Hace apenas unas pocas semanas, veíamos con estupefacción como todos los informativos dedicaban gran parte de su espacio a las monjas "rebeldes" de un convento de clarisas de Burgos, de Belorado y Orduña, para ser exacta.
Confieso -nunca mejor dicho- que cuando vi el avance de la noticia, me asomé a la pantalla con una mezcla de expectación e ilusión contenida. Esperaba una revolución en las siempre cerradas estructuras de la Iglesia, aunque tenía en secreto anhelo de ver una especie de remake de Sister Act a la española. Pero mi gozo en un pozo.
La rebelión, en realidad, era todo lo contrario, porque, lejos de buscar la modernización de algún aspecto de la Iglesia, lo que las religiosas en cuestión postulaban era la vuelta a los tiempos viejunos de las misas en latín, siguiendo a un siniestro personaje llamado Pablo de Rojas, un exobispo expulsado de la Iglesia por sus ideas contrarias al dogma.
Para acabar de rizar el rizo, quien se erigía como representante era un exbarman que en su día presidió una asociación de tal gremio, y que se había ordenado sacerdote de esa tendencia eclesiástica, por no llamarla directamente secta.
La verdad es que los personajes daban para mucho, todo ello con los vídeos publicados en redes por las propias monjas en que decían estar divinamente -¿cómo no?- y hasta parecían encantadas de la vida de cobrar un protagonismo que así, a priori, parece chocar frontalmente con el que había venido siendo su oficio, el de monjas de clausura.
Teniendo en cuenta que lo más social que habían hecho era vender unas mantecadas a quien se acercara al convento al reclamo de su dulce aroma, lo de ahora les habría dejado -y, de nuevo, nunca mejor dicho- de pasta de boniato.
Pero ninguna noticia es eterna, y esta debería serlo menos que ninguna, más allá de la extravagancia del hecho y sus protagonistas, y de los supuestos oscuros intereses inmobiliarios que, según algunas informaciones, subyacen en todo este lío.
No olvidemos que, aunque estamos en un país de tradición católica, cada vez son menos las personas que se reconocen católicas, teniendo en cuenta que, además, estamos en un estado aconfesional, según nuestra Constitución.
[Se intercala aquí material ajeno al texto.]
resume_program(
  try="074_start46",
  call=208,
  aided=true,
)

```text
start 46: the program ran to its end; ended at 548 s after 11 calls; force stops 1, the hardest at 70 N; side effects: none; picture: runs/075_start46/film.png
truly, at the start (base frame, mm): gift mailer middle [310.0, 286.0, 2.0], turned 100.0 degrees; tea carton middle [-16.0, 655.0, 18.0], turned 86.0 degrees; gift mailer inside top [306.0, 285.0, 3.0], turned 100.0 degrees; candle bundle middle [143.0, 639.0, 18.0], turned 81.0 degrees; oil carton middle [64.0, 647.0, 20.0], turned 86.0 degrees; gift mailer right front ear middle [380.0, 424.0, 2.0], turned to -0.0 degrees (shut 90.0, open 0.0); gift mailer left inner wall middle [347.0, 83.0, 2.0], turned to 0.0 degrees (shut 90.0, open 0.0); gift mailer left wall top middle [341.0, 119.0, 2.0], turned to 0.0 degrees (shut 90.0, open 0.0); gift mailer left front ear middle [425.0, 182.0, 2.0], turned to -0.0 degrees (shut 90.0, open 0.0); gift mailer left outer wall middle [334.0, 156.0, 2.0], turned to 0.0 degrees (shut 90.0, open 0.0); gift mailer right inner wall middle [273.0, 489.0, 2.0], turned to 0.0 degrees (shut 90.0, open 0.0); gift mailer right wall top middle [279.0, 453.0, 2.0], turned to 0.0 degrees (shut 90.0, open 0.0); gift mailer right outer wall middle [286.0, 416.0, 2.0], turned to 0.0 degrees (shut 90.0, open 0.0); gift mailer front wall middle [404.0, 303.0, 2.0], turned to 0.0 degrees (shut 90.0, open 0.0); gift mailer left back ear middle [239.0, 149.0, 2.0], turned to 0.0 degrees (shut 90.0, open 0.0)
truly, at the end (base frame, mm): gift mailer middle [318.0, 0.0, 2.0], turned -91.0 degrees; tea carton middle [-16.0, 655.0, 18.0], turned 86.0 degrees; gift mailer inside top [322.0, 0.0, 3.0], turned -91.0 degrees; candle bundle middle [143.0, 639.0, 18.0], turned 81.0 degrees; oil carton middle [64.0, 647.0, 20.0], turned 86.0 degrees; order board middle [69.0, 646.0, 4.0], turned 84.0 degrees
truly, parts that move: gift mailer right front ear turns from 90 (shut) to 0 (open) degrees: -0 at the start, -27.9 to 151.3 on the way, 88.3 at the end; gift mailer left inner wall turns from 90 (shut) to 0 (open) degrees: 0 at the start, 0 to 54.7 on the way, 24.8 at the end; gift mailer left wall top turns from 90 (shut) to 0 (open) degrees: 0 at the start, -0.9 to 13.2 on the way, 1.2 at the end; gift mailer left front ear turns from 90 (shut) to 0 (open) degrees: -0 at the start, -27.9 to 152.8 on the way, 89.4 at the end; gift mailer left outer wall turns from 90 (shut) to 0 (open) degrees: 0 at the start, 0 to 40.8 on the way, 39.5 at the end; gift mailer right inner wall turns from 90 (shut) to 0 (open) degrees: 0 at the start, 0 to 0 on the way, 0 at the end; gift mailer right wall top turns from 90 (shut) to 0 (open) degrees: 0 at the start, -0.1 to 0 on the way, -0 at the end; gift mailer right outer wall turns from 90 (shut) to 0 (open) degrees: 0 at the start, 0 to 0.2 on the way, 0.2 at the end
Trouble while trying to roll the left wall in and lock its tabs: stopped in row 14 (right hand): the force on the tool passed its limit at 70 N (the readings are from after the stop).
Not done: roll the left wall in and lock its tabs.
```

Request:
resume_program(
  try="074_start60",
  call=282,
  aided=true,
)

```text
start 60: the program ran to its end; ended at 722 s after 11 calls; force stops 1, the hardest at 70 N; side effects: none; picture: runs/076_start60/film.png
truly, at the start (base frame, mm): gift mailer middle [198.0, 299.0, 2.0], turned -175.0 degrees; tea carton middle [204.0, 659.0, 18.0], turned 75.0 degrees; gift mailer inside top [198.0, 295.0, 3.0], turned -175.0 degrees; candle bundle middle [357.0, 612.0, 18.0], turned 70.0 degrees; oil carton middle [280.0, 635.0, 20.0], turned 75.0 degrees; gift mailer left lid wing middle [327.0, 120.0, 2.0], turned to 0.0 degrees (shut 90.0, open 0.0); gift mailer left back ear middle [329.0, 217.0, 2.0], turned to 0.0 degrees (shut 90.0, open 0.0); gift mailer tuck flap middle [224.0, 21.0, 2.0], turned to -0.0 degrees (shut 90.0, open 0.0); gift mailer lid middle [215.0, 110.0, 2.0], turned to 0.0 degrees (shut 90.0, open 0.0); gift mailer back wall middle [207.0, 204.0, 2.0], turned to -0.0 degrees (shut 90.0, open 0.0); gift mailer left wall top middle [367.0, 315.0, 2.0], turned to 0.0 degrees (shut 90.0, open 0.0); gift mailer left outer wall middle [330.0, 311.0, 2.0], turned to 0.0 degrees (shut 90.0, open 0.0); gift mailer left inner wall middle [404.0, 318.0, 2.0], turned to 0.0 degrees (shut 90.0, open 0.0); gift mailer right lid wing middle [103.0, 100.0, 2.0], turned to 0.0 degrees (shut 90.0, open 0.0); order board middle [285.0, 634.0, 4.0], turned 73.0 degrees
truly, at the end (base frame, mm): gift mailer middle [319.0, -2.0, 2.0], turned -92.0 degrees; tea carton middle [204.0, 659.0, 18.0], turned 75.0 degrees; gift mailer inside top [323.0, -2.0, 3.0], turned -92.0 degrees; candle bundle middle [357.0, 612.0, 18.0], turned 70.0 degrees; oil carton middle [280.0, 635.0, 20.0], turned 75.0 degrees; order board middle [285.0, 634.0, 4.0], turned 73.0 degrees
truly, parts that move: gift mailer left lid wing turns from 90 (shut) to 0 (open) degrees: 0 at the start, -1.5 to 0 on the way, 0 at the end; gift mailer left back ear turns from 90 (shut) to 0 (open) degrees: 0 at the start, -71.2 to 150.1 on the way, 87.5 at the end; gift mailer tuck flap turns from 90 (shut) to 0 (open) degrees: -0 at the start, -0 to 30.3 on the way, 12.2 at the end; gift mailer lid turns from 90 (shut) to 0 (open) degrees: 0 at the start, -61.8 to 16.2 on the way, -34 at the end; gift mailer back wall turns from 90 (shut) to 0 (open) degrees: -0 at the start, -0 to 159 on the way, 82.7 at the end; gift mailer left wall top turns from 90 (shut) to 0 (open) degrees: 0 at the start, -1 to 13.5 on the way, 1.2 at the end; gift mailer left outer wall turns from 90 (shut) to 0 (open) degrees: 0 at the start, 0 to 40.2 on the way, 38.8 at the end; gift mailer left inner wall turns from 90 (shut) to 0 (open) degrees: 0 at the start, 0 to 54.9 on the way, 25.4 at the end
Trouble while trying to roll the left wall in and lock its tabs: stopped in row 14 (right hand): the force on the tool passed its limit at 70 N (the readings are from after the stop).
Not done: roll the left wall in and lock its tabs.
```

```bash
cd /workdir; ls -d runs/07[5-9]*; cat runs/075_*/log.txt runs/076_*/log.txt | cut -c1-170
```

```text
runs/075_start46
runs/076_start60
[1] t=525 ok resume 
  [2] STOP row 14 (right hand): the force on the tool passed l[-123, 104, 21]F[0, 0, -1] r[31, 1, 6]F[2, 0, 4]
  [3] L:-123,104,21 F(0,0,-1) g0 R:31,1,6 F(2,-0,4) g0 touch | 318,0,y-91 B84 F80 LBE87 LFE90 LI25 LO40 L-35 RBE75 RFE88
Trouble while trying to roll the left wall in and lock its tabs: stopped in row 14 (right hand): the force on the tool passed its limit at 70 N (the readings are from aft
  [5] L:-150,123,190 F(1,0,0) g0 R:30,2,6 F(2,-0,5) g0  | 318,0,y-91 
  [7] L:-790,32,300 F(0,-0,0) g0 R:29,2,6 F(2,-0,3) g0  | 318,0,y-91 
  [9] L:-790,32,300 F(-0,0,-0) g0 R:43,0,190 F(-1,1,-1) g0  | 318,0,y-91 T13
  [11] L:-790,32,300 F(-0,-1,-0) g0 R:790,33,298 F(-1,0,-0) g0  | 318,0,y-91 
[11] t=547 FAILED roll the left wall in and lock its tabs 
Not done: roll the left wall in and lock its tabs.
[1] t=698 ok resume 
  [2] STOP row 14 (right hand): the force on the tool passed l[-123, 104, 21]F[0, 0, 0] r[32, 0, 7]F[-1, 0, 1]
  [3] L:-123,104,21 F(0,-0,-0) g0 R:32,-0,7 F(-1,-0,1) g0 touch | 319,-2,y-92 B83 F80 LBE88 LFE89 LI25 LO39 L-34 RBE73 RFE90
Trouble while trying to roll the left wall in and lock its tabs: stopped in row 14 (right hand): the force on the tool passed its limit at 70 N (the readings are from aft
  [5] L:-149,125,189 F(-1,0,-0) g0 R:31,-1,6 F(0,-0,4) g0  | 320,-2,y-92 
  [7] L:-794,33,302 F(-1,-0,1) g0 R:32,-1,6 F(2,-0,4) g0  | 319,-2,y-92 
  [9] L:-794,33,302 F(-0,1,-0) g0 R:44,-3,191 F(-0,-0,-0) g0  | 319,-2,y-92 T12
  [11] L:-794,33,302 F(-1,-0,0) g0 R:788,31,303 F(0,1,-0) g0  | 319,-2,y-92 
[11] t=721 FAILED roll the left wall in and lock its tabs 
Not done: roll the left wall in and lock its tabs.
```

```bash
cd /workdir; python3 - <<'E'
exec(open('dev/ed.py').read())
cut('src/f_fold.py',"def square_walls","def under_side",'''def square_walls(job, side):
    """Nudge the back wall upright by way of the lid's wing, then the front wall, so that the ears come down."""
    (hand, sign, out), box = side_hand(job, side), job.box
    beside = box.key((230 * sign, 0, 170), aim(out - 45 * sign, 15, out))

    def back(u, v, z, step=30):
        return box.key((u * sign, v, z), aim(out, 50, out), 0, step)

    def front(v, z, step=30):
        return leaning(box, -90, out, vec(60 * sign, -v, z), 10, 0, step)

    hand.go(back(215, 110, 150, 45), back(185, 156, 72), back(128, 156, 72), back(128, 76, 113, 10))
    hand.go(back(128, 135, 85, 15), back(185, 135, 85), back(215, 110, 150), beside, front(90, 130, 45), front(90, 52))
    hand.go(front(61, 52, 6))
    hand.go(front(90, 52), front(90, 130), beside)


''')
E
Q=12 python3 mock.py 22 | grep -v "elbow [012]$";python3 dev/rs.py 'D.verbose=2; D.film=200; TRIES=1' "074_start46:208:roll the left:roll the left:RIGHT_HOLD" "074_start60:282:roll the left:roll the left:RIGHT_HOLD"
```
Así que era normal que las monjitas rebeldes fueran flor de un día.
Además, en esta época de inmediatez informativa en que cada día pasan veinte cosas nuevas al margen de las que constantemente están pasando, como las guerras de Ucrania o Gaza, ya casi nadie se acuerda de ellas. Y, menos aún, inmersos en la enésima campaña electoral, que suma crispación extra a la constante crispación en que vivimos.
En cualquier caso, hay que reconocer que las monjas rebeldes tuvieron su minuto de gloria. Y ya está. Ahora casi nadie se acuerda de ellas y en poco tiempo todo el mundo las habrá olvidado. Como olvidamos tantas y tantas cosas que en un momento dado parecían importantísimas. Incluso algunas que, efectivamente, lo eran.
¿O acaso no pasamos todo un verano con constantes noticias sobre refugiados con la escalofriante imagen del cadáver en la playa del niño Aylan de telón de fondo? Hoy apenas lo recordamos, aunque el drama lo sigan viviendo cada día. Y es que, simplemente, dejaron de ser noticia.
Y si algo tan tremendo deja de ser noticia, ¿cómo no va a pasar con una historia surrealista como esta? No es sino la viva imagen de la motorización informativa en la que vivimos.
A mí, en realidad, no me importa demasiado cómo acabe esta historia de hábitos y sotanas, pero sí me importan otras que siguen pasando y que me da miedo que se nos olviden. Y que acaben terminando -de nuevo, nunca mejor dicho- como el rosario de la aurora.